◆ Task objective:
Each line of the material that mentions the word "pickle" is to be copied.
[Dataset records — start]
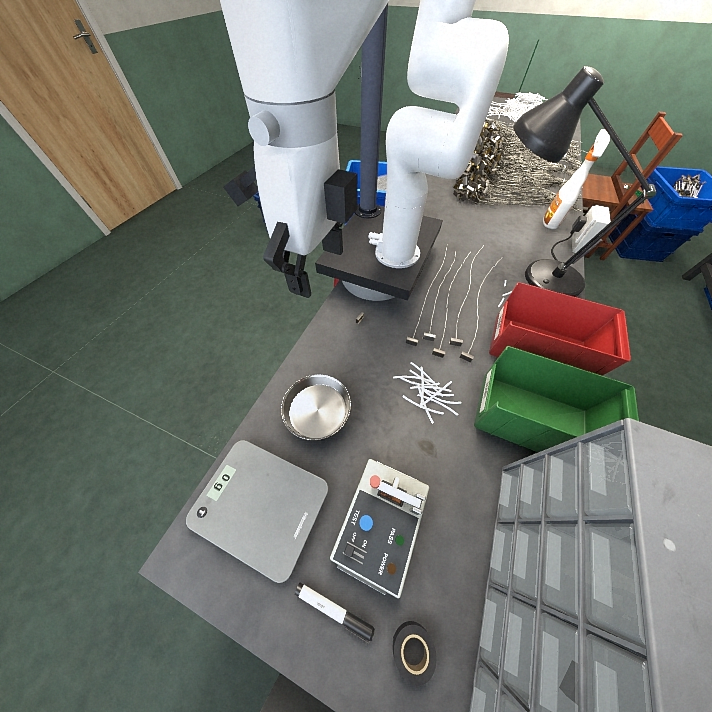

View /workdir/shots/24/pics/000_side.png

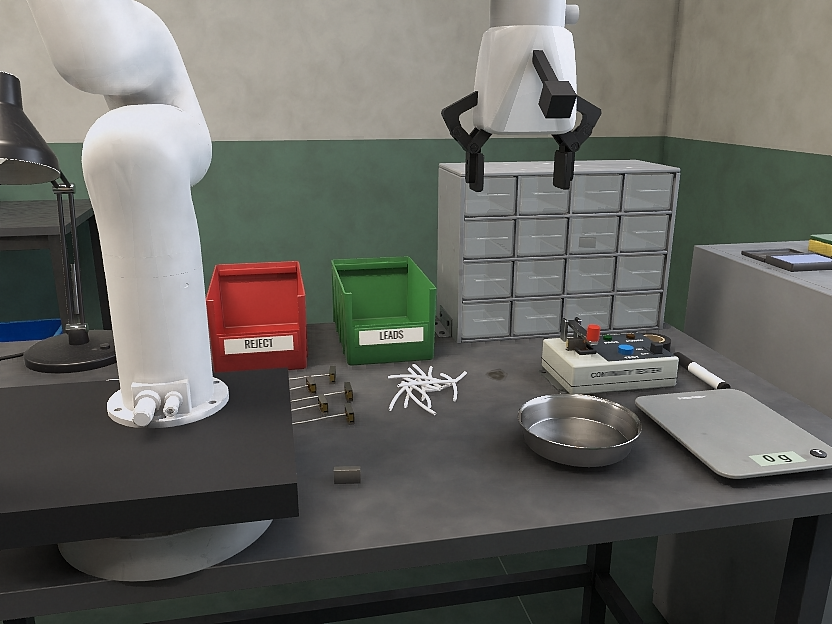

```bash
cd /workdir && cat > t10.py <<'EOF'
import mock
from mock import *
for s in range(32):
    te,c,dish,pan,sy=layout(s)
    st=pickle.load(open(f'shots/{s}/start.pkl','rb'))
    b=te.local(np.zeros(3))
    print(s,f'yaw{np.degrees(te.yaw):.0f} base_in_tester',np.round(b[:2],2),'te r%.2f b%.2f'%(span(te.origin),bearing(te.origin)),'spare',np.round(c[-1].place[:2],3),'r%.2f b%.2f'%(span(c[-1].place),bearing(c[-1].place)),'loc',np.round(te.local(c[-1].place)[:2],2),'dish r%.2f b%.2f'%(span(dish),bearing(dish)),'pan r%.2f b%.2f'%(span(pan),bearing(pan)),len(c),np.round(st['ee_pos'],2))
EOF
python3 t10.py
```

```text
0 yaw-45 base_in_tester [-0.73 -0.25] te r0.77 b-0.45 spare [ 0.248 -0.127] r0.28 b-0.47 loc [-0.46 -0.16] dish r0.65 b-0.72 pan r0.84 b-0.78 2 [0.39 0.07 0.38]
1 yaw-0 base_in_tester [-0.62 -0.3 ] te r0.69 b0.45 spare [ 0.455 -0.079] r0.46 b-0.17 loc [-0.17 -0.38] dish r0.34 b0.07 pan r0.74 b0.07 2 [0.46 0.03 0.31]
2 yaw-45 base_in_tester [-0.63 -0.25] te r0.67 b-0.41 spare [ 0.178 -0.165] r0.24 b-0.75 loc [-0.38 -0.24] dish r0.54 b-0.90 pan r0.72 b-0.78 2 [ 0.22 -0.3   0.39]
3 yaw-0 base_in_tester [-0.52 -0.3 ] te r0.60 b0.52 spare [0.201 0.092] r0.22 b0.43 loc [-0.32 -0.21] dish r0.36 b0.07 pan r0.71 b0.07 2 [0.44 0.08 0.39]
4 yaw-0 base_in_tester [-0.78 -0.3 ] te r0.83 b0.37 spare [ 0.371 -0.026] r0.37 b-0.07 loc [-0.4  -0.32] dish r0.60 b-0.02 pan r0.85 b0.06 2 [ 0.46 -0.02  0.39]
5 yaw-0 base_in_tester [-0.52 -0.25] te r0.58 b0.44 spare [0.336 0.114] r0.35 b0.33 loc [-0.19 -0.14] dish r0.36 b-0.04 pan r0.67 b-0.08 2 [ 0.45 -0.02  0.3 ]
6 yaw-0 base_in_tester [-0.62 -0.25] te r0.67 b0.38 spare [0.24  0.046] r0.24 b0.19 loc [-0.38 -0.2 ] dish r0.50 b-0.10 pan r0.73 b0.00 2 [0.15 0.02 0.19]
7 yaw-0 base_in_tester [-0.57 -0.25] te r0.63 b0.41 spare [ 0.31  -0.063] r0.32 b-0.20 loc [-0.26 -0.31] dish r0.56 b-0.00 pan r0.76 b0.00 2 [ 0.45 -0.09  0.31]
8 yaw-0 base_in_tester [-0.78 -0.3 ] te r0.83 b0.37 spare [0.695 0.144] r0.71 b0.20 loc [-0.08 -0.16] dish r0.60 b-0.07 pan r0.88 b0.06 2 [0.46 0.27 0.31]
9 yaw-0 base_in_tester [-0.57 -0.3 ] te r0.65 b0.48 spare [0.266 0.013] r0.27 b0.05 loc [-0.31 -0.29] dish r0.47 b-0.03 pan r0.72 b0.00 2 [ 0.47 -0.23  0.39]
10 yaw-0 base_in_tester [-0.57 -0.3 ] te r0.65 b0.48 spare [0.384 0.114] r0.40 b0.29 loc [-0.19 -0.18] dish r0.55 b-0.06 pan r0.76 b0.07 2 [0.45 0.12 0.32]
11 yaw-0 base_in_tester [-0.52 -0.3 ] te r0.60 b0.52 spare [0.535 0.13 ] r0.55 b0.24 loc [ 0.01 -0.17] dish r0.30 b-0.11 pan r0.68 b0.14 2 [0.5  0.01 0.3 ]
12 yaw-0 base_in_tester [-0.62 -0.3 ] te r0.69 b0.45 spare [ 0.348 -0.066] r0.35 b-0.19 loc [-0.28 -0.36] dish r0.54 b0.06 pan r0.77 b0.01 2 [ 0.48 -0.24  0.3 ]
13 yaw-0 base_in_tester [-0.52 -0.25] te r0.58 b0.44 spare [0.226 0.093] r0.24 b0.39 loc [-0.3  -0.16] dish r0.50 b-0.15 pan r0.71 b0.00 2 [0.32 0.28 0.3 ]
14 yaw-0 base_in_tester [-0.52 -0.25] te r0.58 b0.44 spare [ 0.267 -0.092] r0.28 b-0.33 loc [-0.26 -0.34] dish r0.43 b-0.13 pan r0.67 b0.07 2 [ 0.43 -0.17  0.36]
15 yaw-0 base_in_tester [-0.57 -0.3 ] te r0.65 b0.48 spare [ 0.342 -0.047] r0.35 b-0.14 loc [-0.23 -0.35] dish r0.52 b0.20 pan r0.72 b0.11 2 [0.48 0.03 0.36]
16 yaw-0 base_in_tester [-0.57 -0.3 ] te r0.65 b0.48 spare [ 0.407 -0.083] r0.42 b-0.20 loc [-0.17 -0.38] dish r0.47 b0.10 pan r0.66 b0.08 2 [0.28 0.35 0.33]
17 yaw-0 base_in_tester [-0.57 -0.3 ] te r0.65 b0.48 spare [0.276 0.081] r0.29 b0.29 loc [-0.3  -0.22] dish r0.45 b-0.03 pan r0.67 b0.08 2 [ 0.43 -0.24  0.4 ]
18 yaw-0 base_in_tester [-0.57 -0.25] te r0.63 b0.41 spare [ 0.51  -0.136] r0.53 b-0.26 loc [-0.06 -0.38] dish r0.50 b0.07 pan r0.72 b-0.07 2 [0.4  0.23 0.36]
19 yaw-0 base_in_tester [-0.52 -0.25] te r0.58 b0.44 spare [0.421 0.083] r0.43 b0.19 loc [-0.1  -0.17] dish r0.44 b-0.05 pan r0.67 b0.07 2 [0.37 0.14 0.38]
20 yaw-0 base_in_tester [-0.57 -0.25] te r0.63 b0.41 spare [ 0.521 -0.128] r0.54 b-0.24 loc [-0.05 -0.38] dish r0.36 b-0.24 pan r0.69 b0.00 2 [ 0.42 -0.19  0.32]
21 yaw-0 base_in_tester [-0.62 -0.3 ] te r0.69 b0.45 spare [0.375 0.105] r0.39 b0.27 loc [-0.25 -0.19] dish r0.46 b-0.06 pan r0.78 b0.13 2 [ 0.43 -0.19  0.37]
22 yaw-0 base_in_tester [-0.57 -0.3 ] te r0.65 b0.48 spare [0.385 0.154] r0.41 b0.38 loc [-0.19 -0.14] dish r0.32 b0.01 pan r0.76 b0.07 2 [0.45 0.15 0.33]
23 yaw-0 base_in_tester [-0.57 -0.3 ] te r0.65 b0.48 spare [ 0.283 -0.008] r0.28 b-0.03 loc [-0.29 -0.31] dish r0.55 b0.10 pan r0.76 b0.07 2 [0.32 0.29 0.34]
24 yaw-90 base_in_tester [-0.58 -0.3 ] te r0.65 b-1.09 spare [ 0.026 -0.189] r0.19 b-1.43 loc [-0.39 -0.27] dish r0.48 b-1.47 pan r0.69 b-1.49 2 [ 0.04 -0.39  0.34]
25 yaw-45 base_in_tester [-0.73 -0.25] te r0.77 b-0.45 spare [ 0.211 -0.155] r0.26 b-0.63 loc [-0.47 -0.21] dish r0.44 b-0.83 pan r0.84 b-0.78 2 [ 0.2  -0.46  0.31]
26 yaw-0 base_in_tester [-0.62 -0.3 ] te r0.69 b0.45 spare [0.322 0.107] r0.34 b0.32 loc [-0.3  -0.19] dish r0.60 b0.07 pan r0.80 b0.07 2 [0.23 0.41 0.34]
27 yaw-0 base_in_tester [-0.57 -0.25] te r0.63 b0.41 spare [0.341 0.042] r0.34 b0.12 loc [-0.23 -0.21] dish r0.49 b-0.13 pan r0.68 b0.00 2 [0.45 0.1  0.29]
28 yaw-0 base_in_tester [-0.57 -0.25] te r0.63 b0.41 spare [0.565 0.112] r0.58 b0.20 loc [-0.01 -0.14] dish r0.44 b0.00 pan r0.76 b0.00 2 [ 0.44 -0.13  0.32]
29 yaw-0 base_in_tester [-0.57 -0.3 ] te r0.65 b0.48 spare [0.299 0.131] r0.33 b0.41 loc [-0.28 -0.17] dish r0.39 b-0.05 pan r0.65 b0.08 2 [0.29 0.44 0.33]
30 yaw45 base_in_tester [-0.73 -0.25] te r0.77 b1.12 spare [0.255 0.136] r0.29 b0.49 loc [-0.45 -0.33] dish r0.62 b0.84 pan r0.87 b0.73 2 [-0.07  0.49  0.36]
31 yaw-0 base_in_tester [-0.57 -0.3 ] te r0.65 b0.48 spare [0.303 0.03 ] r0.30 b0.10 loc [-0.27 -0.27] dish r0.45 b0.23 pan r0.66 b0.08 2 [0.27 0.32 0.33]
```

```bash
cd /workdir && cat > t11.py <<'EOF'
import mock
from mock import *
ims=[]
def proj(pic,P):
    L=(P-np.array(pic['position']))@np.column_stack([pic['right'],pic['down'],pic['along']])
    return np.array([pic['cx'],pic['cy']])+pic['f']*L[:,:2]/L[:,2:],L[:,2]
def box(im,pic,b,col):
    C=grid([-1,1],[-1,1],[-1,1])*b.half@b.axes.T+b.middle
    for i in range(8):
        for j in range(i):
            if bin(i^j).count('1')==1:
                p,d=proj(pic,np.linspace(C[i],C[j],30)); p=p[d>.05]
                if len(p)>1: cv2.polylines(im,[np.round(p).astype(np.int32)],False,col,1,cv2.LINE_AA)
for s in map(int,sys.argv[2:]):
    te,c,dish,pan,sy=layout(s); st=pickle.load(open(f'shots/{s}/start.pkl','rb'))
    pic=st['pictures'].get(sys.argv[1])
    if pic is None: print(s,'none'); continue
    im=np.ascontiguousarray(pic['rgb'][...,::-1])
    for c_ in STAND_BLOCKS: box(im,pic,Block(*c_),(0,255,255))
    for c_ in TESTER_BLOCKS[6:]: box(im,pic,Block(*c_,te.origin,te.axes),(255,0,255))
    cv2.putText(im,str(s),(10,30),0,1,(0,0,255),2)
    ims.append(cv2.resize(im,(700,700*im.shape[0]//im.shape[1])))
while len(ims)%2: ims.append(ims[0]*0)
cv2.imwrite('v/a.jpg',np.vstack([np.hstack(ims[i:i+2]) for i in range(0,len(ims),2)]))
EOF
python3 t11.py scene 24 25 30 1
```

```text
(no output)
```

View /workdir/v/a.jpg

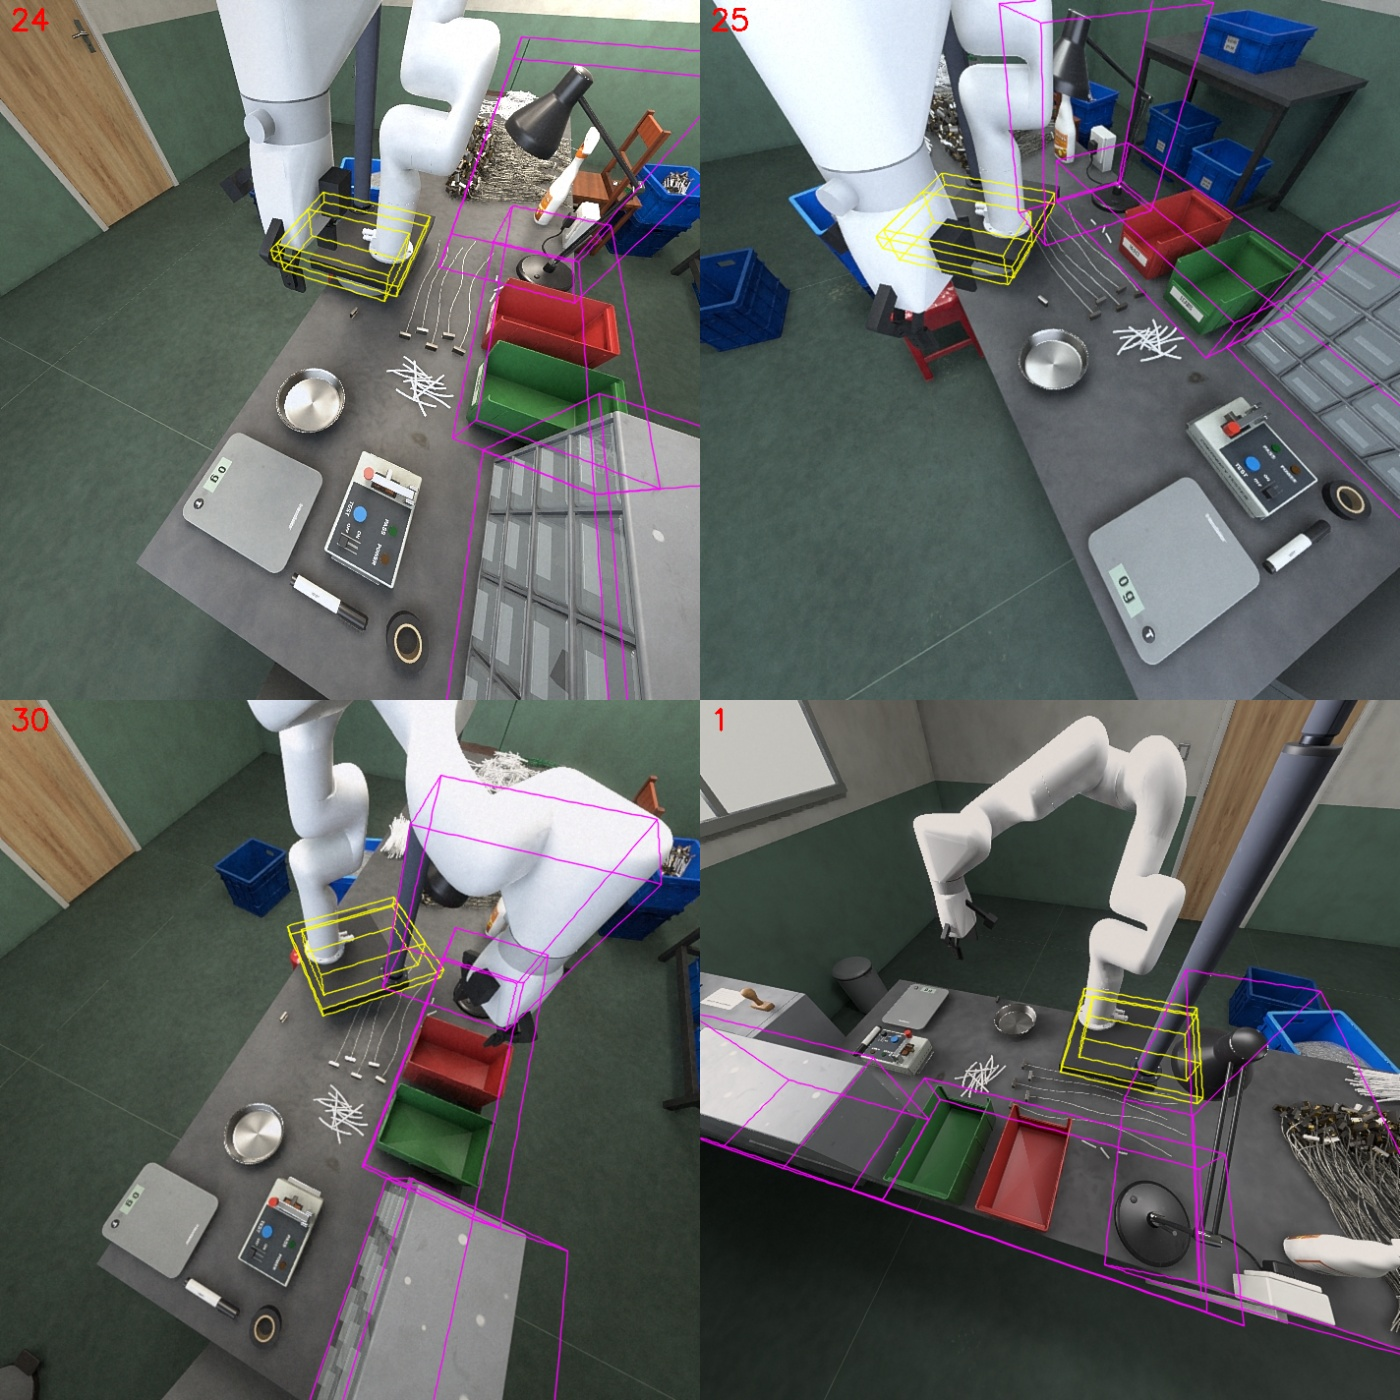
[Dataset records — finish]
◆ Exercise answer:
    st=pickle.load(open(f'shots/{s}/start.pkl','rb'))
    te,c,dish,pan,sy=layout(s); st=pickle.load(open(f'shots/{s}/start.pkl','rb'))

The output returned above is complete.